Research Program

The aim of our TCNP technology project is to develop improved methods to perform synthetic lethality analysis on microarrays (SLAM) to identify genetic interactions among proteins in yeast and thus to define networks and pathways of interacting proteins. The special focus of the new technology is on developing methods for essential gene mutants (such as Ts and hypomorphic alleles, which can be systematically generated) or special mutants such as mutations at sites of modification. This complements other work we are doing in which loss of function or null alleles in nonessential genes are examined for genetic interactions. We are also planning to perform, in collaboration with the driving biological projects, systematic high copy screens in Ts mutants in the essential genes involved in lysine modification. 

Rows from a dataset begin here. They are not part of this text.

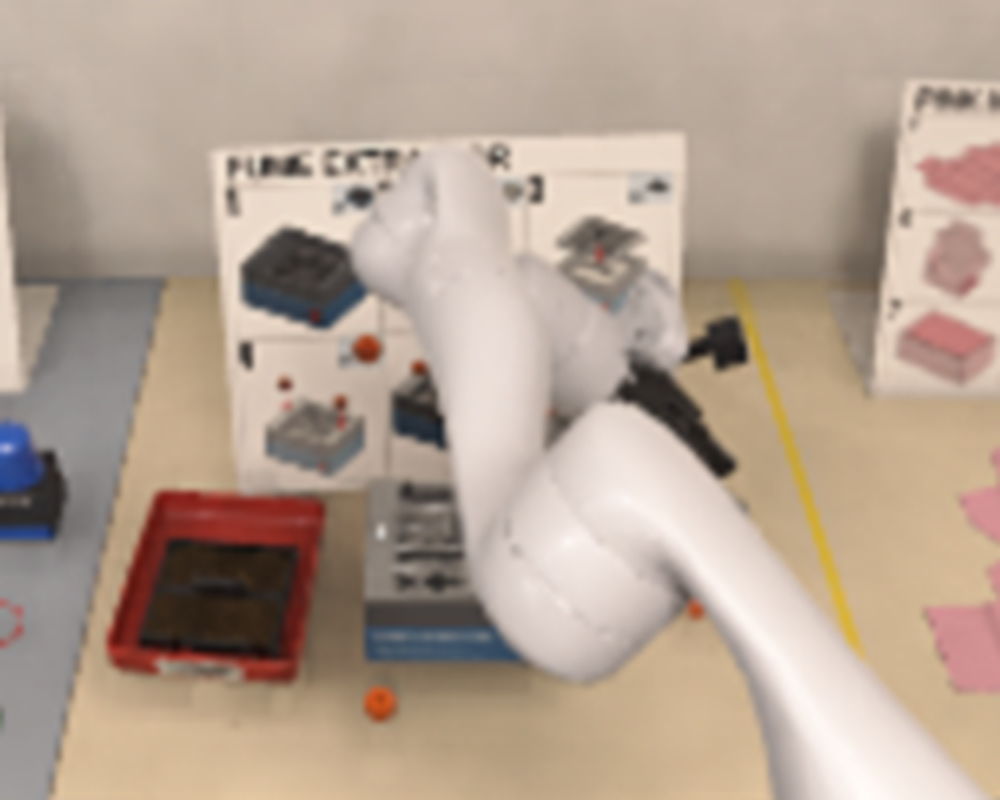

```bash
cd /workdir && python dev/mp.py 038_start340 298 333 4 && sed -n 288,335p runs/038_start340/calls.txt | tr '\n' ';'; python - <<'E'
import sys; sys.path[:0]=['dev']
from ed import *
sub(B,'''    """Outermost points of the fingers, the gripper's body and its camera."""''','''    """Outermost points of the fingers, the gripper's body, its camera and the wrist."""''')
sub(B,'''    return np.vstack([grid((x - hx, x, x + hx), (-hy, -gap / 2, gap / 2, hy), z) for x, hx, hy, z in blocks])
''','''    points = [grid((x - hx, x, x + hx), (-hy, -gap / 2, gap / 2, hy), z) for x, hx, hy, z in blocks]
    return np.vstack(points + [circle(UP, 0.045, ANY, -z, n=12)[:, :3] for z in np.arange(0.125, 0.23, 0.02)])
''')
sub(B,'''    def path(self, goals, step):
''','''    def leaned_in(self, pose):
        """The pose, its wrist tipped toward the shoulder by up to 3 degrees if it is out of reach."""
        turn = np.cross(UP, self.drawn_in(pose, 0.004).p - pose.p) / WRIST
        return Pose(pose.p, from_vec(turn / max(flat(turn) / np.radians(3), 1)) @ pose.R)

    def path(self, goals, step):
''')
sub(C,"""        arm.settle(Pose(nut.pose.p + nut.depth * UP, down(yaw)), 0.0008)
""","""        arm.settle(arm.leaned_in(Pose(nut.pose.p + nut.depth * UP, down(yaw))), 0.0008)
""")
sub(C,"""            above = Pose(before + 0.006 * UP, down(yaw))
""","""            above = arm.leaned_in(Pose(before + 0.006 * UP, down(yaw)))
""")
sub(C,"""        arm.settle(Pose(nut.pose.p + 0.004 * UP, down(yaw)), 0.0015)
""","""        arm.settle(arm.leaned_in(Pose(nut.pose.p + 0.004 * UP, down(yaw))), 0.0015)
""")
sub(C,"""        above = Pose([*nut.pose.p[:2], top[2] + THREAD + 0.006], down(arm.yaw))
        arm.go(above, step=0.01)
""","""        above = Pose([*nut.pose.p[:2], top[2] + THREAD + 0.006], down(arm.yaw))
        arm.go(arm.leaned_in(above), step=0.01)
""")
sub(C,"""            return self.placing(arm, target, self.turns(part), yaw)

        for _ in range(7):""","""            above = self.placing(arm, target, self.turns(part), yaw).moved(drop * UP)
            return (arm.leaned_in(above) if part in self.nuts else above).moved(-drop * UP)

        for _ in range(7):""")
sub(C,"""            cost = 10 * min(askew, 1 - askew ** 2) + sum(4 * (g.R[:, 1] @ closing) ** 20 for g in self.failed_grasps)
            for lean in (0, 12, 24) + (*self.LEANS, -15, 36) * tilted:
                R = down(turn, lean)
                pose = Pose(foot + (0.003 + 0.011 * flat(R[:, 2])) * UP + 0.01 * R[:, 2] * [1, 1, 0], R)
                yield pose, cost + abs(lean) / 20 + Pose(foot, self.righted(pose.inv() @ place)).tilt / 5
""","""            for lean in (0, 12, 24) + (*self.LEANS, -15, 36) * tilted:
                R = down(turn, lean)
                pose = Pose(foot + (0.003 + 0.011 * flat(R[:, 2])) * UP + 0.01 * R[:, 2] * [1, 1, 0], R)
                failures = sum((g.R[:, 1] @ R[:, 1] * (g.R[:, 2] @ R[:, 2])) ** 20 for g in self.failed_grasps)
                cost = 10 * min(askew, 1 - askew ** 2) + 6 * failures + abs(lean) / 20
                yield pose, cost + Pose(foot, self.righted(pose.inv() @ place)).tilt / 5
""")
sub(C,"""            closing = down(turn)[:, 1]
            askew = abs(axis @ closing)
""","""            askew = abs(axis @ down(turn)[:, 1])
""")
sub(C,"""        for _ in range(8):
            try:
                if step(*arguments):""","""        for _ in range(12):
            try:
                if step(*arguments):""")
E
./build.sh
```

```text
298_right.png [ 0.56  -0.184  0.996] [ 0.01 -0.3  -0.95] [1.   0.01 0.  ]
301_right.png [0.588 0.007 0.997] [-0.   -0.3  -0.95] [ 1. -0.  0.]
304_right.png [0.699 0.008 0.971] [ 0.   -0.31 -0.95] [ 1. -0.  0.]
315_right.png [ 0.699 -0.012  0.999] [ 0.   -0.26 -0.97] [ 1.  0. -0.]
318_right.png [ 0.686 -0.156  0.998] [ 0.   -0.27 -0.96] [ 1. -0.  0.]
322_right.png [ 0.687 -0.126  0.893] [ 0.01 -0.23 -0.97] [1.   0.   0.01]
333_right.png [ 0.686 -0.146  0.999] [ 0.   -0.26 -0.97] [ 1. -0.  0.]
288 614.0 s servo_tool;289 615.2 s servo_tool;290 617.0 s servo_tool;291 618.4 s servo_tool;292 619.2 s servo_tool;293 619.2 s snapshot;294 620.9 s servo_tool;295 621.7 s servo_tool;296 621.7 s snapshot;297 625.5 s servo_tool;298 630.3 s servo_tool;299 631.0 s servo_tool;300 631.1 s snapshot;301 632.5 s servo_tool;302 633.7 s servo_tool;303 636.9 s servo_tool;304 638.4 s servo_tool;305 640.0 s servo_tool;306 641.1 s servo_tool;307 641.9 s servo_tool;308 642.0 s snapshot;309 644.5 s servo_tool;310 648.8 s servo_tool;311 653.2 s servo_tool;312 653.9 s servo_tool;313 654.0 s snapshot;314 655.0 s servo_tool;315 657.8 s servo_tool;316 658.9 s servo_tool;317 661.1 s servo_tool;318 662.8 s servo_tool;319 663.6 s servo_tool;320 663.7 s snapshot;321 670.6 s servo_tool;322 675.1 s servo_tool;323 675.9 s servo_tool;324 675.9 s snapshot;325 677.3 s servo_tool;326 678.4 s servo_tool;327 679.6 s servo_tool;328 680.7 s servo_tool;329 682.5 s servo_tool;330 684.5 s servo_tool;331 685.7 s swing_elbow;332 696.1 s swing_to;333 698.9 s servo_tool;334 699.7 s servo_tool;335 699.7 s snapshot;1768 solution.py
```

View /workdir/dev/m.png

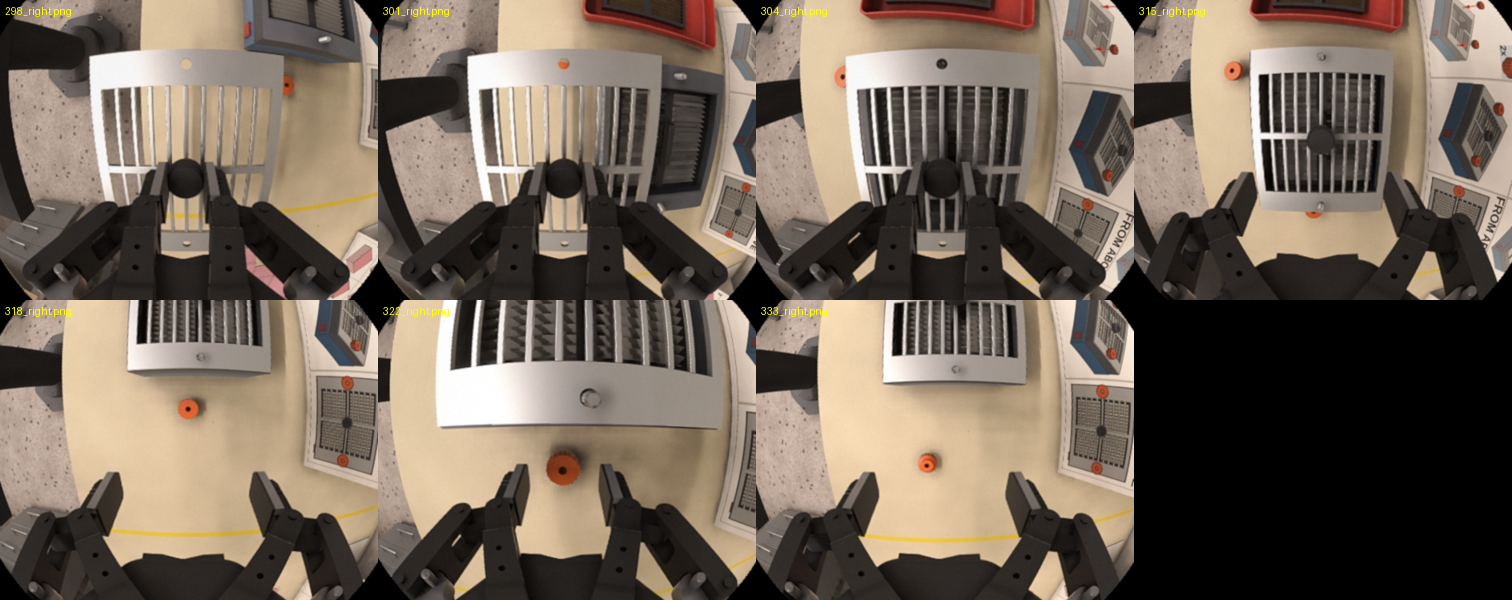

A major effort revolves around systematically mutating all sites at which the four core histones are modified and assessing the phenotypic consequences. Once a complete collection is in hand, we hope to use SLAM technology to build a genetic interaction map for the nucleosome. Joel Bader plays a major role in the resultant network analysis in this project as director of our computational core. His group is also taking responsibility for a histone mutation database, the first of its kind, which will integrate systematic information on mutant phenotypes, sites of modification and other important data on histones.  We are also taking step to advance SLAM and related technologies, currently only applicable in yeast, into human systems.

Finally, the lab is collaborating extensively with driving biological projects led by Shelley Berger on histone modifications of various types, and with Cecile Pickart’s group on elucidating networks and pathways of ubiquitylation and SUMOylation. We are also collaborating with Phil Cole on networks and pathways of protein acetylation and Cynthia Wolberger on dissection of deacetylation pathways.